The MRU is essentially an emergency shut off switch for an MRI system’s superconducting magnet, which can be engaged should a ferrous object need to be removed from the magnet. GE Healthcare recommends the MRU be checked weekly.
In January, GE Healthcare sent users a letter describing the issue and the process for testing the MRU, and earlier this month, the company issued a voluntary field corrective action. GE Healthcare field service engineers also are in the process of inspecting MRI systems globally at no charge regardless of whether the site has a GE service contract in effect, according to the company.

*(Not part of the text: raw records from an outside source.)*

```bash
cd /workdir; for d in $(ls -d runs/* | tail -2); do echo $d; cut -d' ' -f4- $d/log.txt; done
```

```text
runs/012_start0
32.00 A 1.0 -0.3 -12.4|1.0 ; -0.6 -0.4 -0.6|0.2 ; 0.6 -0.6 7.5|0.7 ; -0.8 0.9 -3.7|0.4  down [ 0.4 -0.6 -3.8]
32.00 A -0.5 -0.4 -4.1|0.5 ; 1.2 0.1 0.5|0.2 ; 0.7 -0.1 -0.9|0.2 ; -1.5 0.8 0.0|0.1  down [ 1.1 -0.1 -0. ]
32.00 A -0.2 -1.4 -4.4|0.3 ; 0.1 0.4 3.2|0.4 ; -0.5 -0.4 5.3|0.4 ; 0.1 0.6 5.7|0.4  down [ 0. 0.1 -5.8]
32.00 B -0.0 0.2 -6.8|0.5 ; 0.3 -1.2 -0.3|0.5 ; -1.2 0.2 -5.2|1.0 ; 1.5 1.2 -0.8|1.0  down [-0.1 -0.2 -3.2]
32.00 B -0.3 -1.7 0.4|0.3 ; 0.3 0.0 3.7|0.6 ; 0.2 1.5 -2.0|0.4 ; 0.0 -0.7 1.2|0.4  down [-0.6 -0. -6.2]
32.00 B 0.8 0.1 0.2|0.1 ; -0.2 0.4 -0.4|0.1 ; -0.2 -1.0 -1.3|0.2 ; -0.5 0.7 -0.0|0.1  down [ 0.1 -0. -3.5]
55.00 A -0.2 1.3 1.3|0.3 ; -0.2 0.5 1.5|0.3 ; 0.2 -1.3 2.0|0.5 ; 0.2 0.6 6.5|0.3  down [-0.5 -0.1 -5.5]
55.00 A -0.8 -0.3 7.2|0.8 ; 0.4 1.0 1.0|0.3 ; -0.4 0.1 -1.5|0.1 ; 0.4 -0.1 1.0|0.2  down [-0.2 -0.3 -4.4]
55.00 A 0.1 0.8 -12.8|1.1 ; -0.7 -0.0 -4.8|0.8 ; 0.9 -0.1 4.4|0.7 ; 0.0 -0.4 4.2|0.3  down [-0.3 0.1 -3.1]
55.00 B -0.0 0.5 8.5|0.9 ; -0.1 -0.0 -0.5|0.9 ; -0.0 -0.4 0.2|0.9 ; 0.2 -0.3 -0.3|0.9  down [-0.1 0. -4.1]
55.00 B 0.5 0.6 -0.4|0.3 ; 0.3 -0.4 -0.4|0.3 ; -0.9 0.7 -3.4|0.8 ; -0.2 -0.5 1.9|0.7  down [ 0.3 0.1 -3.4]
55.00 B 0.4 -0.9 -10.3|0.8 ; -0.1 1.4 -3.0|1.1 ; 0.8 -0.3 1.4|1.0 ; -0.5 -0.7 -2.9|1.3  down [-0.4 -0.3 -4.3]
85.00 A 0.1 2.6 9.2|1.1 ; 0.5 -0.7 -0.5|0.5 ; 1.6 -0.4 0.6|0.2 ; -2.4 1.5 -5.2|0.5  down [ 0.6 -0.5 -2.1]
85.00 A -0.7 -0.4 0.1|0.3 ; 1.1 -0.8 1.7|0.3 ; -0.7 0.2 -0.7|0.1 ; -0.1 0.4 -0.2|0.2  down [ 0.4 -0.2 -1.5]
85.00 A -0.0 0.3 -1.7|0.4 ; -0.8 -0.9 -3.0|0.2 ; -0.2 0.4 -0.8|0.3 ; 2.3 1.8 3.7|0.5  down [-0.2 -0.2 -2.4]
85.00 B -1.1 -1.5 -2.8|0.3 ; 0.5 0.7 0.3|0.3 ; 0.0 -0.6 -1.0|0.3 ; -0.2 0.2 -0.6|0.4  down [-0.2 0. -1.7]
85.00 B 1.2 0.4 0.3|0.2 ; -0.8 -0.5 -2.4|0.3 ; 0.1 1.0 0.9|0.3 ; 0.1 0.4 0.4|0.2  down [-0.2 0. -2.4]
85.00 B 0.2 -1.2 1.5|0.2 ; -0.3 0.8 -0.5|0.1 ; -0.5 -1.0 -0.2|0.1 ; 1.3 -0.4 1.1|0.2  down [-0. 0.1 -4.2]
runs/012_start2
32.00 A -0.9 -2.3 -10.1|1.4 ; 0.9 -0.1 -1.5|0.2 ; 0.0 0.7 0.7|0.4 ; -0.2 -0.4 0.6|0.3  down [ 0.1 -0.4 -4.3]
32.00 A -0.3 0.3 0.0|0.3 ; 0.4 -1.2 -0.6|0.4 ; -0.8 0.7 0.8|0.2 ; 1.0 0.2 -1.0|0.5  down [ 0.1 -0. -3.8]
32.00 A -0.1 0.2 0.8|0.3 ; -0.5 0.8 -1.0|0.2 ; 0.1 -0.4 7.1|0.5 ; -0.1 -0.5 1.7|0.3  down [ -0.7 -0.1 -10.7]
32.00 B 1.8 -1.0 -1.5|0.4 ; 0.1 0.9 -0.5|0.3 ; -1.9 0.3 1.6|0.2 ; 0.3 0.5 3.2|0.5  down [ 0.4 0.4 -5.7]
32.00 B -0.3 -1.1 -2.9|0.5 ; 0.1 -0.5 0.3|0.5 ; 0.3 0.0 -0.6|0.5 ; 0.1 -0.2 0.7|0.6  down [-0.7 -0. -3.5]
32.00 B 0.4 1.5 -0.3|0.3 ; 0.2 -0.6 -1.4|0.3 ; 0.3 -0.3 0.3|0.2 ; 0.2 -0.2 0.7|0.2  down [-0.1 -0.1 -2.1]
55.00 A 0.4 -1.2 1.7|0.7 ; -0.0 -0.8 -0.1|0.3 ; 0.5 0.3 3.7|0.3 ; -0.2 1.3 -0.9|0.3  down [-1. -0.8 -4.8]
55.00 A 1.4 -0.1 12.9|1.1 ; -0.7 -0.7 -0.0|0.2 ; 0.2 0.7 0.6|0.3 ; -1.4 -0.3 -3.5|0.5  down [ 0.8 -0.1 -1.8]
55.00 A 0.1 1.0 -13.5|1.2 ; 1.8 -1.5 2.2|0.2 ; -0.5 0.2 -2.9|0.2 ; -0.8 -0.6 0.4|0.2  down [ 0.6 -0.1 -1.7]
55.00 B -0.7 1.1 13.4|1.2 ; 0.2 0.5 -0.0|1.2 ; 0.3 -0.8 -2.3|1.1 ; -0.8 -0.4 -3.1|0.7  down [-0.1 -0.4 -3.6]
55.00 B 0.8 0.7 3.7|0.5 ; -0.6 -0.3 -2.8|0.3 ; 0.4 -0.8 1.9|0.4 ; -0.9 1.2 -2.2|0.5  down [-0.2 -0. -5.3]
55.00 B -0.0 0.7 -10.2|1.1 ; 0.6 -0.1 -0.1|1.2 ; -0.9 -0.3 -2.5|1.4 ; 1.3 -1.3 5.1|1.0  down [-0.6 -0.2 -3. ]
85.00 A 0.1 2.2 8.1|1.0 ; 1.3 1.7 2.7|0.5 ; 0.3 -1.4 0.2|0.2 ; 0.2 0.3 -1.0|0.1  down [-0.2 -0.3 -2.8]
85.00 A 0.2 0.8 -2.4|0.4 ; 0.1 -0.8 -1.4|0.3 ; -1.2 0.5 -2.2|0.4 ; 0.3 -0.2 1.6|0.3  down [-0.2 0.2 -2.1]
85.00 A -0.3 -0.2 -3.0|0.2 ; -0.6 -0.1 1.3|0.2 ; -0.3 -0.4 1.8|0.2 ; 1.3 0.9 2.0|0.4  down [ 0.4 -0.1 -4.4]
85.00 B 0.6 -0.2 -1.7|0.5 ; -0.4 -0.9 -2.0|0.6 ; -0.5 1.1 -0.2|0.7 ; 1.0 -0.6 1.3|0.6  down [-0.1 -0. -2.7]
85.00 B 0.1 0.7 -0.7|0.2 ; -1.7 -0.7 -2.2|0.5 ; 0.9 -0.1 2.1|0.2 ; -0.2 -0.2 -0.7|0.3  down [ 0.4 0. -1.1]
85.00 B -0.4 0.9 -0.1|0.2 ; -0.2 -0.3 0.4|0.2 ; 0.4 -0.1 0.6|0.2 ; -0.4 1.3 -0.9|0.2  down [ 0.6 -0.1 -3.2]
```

In the January letter, GE Healthcare described the four-step MRU test as follows:
1. Verify the green CHARGER POWER LED is lit.
2. Depress and hold the TEST BATTERY switch for 15 seconds. The green BATTERY TEST LED should light and remain lit while the TEST BATTERY switch is depressed.
3. Place the TEST HEATER toggle switch in the A position. The green HEATER TEST LED should light. If it does not light, depress TEST HEATER LED switch to verify that the LED is functioning.
4. Place the TEST HEATER toggle switch in the B position. Green HEATER TEST LED should light. If it does not light, depress TEST HEATER LED switch to verify that the LED is functioning.
If the MRU does not perform as described in any of these steps, customers were asked to stop using the system and contact a service representative.